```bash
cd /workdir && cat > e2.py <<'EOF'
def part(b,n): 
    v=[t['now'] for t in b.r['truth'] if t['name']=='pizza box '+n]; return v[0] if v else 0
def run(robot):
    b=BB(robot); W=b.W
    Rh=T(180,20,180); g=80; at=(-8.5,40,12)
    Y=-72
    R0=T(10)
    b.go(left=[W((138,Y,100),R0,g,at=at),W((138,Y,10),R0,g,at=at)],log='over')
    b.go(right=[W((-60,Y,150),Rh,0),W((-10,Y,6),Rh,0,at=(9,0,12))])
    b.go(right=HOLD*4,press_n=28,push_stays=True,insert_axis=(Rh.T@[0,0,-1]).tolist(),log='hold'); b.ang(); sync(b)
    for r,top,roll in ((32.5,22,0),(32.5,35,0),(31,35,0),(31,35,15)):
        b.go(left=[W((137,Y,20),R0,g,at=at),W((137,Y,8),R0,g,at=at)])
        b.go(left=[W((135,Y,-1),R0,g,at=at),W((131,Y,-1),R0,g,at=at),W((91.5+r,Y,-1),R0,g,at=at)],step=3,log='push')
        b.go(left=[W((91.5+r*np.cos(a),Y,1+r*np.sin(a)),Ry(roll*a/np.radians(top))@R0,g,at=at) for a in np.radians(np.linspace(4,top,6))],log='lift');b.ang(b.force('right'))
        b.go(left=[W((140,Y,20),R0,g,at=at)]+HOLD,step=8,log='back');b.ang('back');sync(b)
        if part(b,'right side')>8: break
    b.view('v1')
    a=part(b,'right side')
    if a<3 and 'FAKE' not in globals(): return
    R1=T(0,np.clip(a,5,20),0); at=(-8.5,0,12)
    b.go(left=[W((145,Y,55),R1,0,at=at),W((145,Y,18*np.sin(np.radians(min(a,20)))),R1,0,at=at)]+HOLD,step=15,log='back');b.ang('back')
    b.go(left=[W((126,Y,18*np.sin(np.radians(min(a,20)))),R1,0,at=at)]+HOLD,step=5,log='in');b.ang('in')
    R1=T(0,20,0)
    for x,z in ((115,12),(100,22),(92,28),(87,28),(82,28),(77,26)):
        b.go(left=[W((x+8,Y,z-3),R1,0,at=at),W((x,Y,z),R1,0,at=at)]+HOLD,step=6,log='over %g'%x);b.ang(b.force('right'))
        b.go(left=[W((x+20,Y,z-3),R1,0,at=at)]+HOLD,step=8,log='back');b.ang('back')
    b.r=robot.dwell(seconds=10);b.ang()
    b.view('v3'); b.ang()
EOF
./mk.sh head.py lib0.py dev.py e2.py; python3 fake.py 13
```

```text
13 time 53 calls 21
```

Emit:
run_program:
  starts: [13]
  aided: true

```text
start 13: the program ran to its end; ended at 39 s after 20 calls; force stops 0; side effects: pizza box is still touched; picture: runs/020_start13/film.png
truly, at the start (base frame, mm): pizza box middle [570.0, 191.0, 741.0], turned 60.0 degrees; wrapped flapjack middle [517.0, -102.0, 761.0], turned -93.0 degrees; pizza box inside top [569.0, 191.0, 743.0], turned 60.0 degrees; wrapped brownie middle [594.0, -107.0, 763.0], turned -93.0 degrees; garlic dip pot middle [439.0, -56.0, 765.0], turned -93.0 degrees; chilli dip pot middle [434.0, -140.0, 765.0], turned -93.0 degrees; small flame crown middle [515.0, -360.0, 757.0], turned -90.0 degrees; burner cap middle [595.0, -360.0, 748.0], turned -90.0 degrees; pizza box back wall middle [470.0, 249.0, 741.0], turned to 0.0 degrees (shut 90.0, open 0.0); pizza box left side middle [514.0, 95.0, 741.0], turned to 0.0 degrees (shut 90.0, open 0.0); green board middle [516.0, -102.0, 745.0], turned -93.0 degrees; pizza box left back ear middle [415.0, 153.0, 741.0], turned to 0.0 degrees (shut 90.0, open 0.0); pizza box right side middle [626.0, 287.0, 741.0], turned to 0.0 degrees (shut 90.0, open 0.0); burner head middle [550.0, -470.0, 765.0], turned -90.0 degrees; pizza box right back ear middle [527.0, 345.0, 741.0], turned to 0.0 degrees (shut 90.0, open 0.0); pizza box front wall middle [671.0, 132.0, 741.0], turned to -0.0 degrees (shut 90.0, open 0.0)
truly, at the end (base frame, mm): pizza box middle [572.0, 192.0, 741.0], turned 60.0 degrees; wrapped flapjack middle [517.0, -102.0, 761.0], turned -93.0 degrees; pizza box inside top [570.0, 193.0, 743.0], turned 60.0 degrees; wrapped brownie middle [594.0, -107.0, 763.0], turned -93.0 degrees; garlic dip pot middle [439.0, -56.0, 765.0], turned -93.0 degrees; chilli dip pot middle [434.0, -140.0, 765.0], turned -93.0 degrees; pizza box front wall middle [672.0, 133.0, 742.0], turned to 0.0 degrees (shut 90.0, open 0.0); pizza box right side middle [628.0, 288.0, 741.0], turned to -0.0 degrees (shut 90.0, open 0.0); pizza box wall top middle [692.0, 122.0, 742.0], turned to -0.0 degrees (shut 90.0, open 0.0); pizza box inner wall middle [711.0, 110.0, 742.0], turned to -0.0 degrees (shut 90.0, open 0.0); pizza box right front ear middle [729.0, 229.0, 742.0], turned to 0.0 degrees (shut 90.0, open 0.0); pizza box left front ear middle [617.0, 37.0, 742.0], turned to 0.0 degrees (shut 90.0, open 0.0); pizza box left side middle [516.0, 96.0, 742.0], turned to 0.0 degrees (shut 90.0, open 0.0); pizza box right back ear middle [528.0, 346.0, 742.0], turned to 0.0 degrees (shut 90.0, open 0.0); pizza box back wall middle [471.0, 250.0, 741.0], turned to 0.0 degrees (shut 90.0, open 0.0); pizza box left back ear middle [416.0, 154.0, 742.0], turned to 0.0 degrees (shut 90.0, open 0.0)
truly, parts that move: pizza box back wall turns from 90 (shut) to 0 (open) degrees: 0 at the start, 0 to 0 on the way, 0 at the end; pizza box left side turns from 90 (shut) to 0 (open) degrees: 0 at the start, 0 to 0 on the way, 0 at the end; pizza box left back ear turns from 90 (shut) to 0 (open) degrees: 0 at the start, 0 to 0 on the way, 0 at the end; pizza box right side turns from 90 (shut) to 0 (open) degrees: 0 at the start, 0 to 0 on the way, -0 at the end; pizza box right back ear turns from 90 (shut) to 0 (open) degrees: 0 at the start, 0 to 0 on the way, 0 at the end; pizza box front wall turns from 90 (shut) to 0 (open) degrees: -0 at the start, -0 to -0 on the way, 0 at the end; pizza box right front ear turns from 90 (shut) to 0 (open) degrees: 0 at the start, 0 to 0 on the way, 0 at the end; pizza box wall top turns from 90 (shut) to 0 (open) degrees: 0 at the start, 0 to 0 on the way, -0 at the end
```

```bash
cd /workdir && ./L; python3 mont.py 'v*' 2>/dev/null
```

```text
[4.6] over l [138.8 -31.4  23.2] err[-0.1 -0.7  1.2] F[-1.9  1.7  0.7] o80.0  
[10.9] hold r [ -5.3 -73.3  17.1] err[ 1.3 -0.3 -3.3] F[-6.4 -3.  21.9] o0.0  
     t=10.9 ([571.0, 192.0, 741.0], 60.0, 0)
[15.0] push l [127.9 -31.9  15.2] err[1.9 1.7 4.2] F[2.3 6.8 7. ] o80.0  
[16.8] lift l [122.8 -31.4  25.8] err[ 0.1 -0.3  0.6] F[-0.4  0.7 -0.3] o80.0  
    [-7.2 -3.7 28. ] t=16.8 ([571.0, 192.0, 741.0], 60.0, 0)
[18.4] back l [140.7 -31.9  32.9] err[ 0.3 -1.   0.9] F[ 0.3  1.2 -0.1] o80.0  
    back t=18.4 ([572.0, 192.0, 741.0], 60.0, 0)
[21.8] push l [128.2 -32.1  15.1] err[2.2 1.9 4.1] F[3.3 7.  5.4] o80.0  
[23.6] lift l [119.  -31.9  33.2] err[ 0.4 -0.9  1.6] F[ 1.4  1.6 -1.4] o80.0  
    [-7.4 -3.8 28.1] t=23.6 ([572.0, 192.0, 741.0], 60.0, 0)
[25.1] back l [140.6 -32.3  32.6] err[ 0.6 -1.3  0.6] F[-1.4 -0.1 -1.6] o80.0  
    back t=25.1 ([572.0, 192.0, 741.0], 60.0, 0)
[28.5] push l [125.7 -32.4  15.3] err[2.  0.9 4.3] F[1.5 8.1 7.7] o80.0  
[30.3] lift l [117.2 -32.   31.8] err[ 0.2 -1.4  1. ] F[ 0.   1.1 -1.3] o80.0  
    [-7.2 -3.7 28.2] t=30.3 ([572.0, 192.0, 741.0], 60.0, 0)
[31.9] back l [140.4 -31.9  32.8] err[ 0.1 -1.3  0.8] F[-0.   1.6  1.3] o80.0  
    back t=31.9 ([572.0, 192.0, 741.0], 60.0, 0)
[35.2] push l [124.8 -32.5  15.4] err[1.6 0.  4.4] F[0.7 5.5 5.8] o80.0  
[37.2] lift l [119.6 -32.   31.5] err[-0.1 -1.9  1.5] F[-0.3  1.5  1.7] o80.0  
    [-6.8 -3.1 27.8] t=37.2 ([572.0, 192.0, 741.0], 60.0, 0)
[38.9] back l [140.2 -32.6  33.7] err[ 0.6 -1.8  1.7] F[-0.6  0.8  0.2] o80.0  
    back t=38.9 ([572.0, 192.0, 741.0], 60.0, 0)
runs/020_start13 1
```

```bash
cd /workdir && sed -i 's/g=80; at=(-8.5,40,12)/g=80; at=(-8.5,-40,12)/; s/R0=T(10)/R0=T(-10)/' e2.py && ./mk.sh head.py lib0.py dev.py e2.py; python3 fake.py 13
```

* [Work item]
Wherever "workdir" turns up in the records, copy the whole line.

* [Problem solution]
cd /workdir && cat > e2.py <<'EOF'
cd /workdir && ./L; python3 mont.py 'v*' 2>/dev/null
cd /workdir && sed -i 's/g=80; at=(-8.5,40,12)/g=80; at=(-8.5,-40,12)/; s/R0=T(10)/R0=T(-10)/' e2.py && ./mk.sh head.py lib0.py dev.py e2.py; python3 fake.py 13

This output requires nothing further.